Mother seized her pen as if she would immediately dash off a letter of protest, Aunt Isabella pushed her upper body out of the cushions and stared about the room, and Rosa sat with her head in her hands and her hair covering her face.
Finally Isabella said: “Yes, but this can’t be true. I thought your Dr. Thewell went out specifically to get everything ready.”
“It looks so bad,” said Father. “The country will feel it and the government will struggle to survive. The trouble is when a nation goes to war it does so on the assumption that it is going to win.”
“We are winning, I thought,” said Isabella.
“Not just the physical battles but the moral ones too. It’s hard for a nation to sustain a shock like this. The people will come to hate the war. Confidence will suffer and business will be affected. We’ll all feel it.”
Another silence. “But what about Henry?” I said.
Rosa lifted her head and gave me a strange, dreary look. “He couldn’t have known, he’d never been on a battlefield so he won’t have imagined thousands of casualties.”
“Well, what were the other military doctors thinking of? They knew what war was like.”
“I doubt it. One or two of them might have been present at a few spats in India maybe.”
“But you said there would be no casualties, Father,” I cried.

Few
. Few. I thought few casualties. It’s not my job to predict what’s going to happen in a war. Now don’t get upset. The Russians can’t hold out for long against the combined forces of British, French, and Turks, for goodness’ sake. And as for the medical matters, now the authorities have been alerted to the problem it can only be a matter of days before it’s all sorted out. Modern transport is very fast and our manufacturing trade is second to none. Before we know it those hospitals will be better stocked than any in the world. I’ll have a word with a couple of colleagues, see if we can get things moving forward.”

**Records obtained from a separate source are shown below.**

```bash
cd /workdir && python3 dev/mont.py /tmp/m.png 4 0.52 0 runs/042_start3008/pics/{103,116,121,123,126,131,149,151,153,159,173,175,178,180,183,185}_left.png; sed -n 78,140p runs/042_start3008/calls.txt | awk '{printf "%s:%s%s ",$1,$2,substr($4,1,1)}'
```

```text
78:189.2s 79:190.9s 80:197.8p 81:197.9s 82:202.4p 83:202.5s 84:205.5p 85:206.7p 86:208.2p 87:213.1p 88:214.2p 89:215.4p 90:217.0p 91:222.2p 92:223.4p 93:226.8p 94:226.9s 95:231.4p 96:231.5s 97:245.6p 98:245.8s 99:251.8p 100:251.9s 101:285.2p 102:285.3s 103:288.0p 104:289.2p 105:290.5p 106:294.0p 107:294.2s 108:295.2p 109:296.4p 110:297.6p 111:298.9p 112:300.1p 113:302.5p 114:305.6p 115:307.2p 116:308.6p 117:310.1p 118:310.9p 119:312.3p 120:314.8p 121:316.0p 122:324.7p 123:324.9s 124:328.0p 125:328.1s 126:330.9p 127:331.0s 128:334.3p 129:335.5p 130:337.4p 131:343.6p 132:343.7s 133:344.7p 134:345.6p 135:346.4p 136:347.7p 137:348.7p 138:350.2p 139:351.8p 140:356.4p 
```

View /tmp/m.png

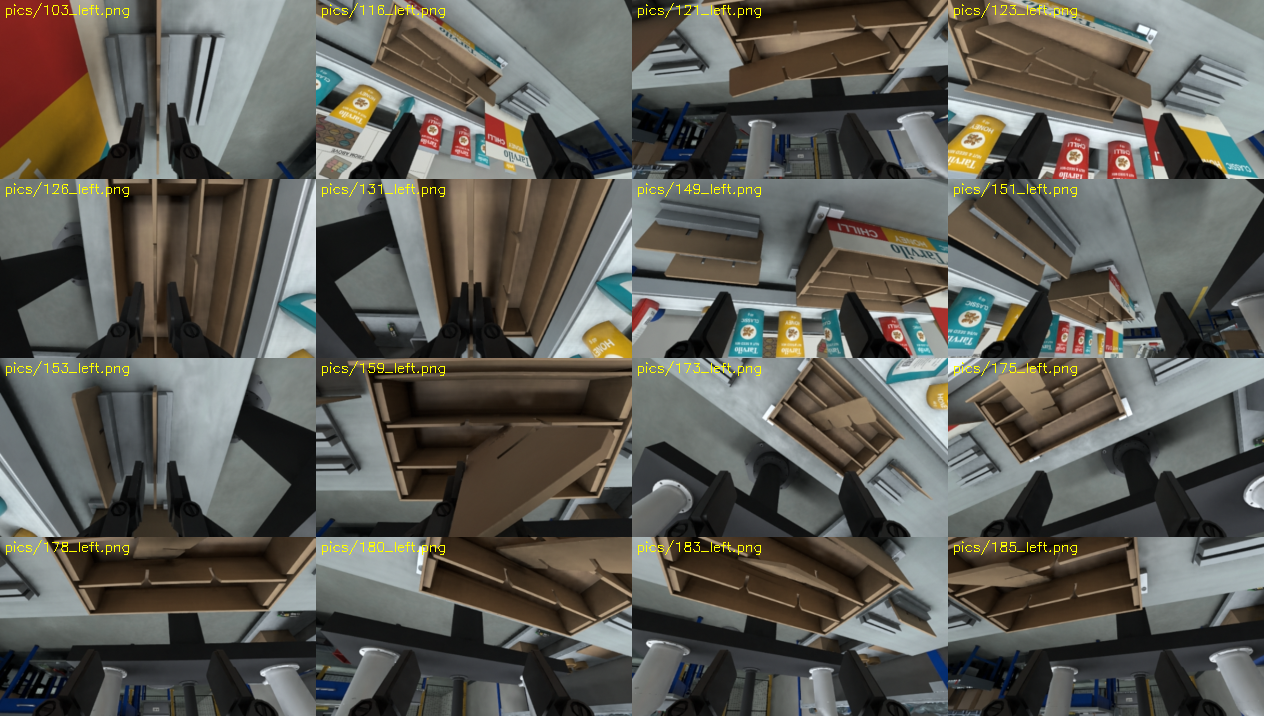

Mother laid down her pen and blotted her work. “We can help. I’ll speak to Mrs. Hardcastle. We can cut bandages. I have masses of sheets upstairs we never use. Together we can sort it out.”
Eighteen
B
y Monday, October
16
,
a sewing circle was established in the morning room at Fosse House. Even Isabella was included; the plight of the wounded soldiers in Russia seemed to have done more to improve her health than any amount of bed rest, and it turned out she could manage an adequate hem stitch and produce thirty or so linen arm supports a day. Mrs. Hardcastle, a leading member of the group, sat in her green satin, surprised brows shot up high under her cap, cutting triangular bandages. In fact, as she reminded us regularly, she and her husband had made a double sacrifice for the troops, first by all this work—Mr. Hardcastle managed a bank and was engaged in financial transactions to do with funding the military campaign—then by the fact that they had been planning a well-earned trip to Europe but had now to postpone their departure.